Ramazzotti sa che nella prossima stagione sarà atteso al varco, che molti fari saranno puntati sulla sua figura anche perché buona parte dell'estate l'ha passata sulla bocca di tutti. Sarà un Briga di giovani quello del nuovo tecnico o i potenziali nomi nuovi verranno inseriti passo dopo passo? "Sicuramente sarà un Briga che integrerà i giovani all'interno del proprio organico, ma solo quando questi saranno veramente pronti. Lavoreranno al fianco della prima squadra, anzi con la prima squadra, ma senza porre loro alcuna fretta per poter fare un lavoro di qualità non solo dal punto di vista tattico e tecnico ma anche sul fronte psicologico. Dovranno imparare a conoscere l'ambiente della prima squadra, masticheranno amaro perché costerà loro fatica ma quando completeranno il loro percorso saranno un valore aggiunto per la prima squadra, non un peso o, ancora peggio, una paura. Il primo obiettivo sarà quello di non bruciare le tappe, ma la prima squadra nella prossima stagione sarà composta da ragazzi che hanno voglia di proporre calcio, di allenarsi e stare all'interno di un gruppo che avrà delle regole ma anche che abbiano l'ambizione di essere punto di riferimento all'interno della squadra e per i ragazzi che arriveranno da sotto. Questo è il nostro progetto".

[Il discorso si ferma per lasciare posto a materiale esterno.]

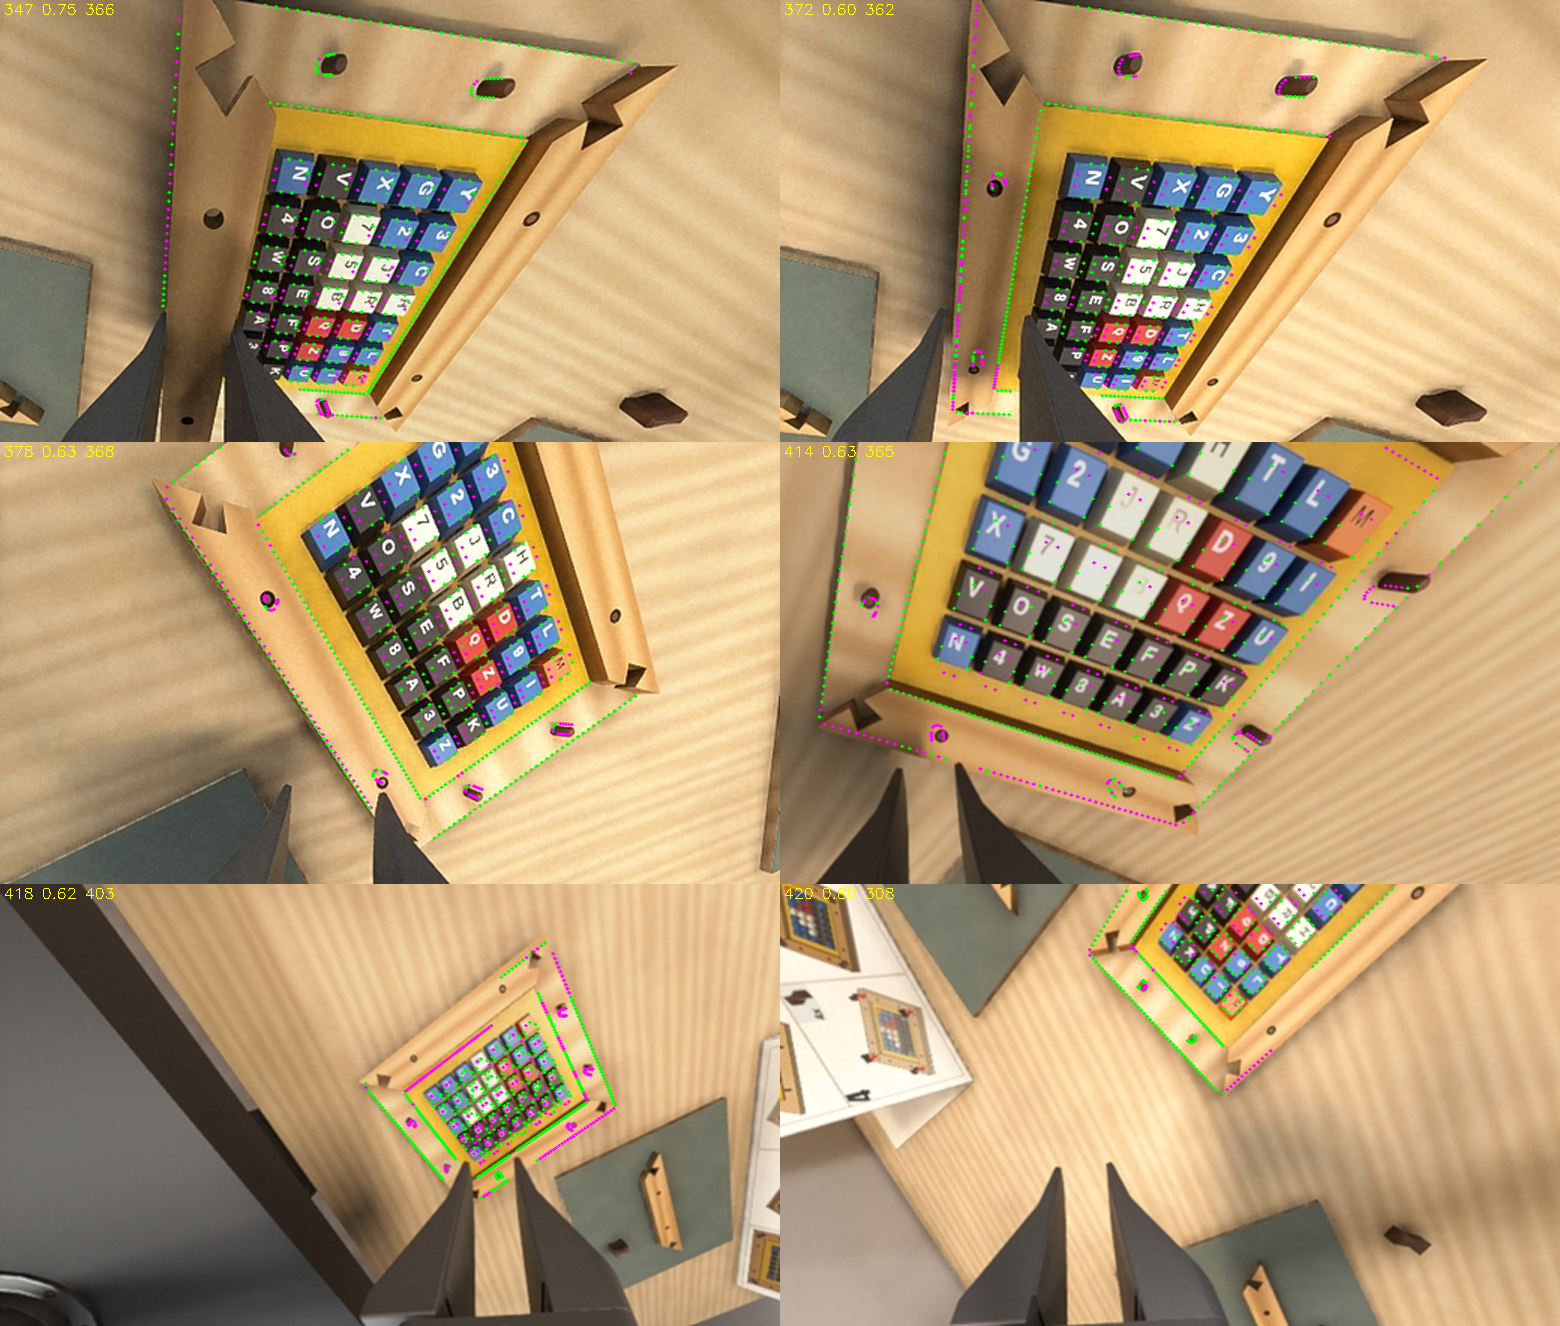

Spesso da più parti si sostiene che giocando con i giovani difficilmente si vincono i campionati e, andando ad analizzare le ultime stagioni del campionato di Promozione, può anche esserci un fondo di verità in un discorso che ha però anche le sue eccezioni. Quali le reali ambizioni che può avere un progetto strutturato come si sta facendo a Briga? "In verità anche nella scorsa stagione il Briga era tendenzialmente composto da ragazzi nati dopo il 1990 e le cose non sono andate poi così male come ha ricordato anche il presidente; quest'anno non ci scosteremo poi molto da questo trend, avremo giocatori di esperienza ma dalla carta d'identità ancora giovane perché nati nel '92, nel '93 o nel '94 che per le regole federali sono da considerarsi "vecchi" ma che per i miei standard hanno ancora molto da dare a questo Briga in cui i giovanissimi potrebbe veramente essere la sorpresa della stagione. Andremo in campo per determinare il risultato, seppur con tantissima umiltà, tutte le domeniche ben sapendo che al ritorno negli spogliatoi dovremo essere soddisfatti prima di tutto con noi stessi. Saremo attenti, dinamici, vigorosi, ma anche ragionatori perché io voglio una squadra che pensi durante tutte le situazioni di gioco: la cosa più importante dovrà essere la tranquillità per una squadra a cui alla partenza non viene chiesto nient'altro che l'obiettivo minimo, quello di mantenere la categoria. Il calcio è un gioco situazionale, vince chi ragiona meglio in tutti i momenti delle partite: il cervello e l'atteggiamento sono la prima cosa da allenare in un giocatore chiamato ad andare sul terreno di gioco".